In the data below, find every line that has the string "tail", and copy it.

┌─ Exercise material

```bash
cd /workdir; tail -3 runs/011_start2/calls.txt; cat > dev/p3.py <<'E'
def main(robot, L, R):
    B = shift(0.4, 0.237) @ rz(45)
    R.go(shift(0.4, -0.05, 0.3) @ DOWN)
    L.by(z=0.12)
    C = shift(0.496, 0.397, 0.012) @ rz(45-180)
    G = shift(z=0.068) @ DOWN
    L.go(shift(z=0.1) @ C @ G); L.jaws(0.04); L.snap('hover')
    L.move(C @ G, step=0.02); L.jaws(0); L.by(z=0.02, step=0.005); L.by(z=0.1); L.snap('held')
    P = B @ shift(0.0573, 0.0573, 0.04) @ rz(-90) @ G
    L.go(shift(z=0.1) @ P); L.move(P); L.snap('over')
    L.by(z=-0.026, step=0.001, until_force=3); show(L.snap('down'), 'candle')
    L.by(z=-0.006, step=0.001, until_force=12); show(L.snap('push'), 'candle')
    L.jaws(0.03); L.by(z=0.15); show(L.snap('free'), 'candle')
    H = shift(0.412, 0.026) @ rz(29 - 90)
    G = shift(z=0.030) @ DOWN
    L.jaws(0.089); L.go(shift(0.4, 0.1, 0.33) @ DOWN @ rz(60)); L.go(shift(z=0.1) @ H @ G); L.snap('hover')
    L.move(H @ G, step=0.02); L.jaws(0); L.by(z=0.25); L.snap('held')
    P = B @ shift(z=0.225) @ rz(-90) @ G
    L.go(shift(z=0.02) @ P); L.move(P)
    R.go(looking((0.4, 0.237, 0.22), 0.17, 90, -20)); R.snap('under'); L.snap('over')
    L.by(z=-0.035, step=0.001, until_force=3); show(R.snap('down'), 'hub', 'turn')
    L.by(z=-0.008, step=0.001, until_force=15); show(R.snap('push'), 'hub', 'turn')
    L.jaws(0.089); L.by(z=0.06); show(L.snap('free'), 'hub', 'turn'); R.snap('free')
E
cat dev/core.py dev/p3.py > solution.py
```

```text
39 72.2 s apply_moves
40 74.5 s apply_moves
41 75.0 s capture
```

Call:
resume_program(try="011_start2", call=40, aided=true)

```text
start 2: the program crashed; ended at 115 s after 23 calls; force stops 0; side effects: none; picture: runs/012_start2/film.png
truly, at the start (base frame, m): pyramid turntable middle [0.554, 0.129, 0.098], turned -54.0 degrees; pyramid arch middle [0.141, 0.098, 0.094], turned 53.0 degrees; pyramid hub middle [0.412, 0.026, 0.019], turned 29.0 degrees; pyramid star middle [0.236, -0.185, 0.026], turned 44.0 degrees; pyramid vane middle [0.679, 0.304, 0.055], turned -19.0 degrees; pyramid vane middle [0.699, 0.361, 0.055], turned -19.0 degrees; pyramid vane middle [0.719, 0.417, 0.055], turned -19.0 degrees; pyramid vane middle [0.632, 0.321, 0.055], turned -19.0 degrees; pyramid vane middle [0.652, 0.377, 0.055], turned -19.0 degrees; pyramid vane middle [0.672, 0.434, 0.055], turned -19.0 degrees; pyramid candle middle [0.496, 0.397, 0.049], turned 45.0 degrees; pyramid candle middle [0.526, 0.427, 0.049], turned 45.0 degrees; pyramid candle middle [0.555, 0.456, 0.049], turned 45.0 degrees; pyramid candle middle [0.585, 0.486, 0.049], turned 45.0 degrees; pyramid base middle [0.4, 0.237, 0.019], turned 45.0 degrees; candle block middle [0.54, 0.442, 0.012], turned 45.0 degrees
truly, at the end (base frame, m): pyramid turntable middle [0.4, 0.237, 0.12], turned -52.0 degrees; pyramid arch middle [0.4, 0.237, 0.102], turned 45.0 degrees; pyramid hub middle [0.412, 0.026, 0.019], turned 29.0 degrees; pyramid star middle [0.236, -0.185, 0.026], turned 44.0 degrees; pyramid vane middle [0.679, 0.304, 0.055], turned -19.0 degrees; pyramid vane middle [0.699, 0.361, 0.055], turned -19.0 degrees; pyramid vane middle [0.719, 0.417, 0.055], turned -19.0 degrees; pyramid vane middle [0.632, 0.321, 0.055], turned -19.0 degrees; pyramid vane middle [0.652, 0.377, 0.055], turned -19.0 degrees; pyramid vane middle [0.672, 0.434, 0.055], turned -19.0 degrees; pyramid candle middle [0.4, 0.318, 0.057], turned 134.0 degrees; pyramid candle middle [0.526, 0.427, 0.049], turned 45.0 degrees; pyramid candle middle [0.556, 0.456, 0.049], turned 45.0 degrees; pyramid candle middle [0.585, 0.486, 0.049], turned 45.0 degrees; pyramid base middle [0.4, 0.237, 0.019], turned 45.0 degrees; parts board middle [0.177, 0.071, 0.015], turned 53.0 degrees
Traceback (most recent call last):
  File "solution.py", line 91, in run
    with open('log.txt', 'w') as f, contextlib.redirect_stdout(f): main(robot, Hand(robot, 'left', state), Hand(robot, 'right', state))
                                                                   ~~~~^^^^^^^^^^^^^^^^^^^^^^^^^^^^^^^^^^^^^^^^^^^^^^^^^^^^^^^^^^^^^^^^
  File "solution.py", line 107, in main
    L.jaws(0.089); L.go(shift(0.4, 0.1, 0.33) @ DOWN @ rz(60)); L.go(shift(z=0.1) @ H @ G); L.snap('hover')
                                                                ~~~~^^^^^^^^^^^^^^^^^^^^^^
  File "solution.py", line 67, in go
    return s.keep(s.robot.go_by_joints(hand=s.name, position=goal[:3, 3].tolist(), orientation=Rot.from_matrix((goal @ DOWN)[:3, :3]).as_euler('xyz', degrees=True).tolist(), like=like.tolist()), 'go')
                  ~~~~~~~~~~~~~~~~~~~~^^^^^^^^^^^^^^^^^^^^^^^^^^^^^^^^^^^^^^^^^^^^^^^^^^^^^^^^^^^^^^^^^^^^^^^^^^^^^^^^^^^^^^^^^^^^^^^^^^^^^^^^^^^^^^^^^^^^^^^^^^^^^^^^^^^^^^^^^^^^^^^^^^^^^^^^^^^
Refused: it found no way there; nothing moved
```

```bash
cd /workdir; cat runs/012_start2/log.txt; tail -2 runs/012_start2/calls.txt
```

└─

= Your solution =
cd /workdir; tail -3 runs/011_start2/calls.txt; cat > dev/p3.py <<'E'
cd /workdir; cat runs/012_start2/log.txt; tail -2 runs/012_start2/calls.txt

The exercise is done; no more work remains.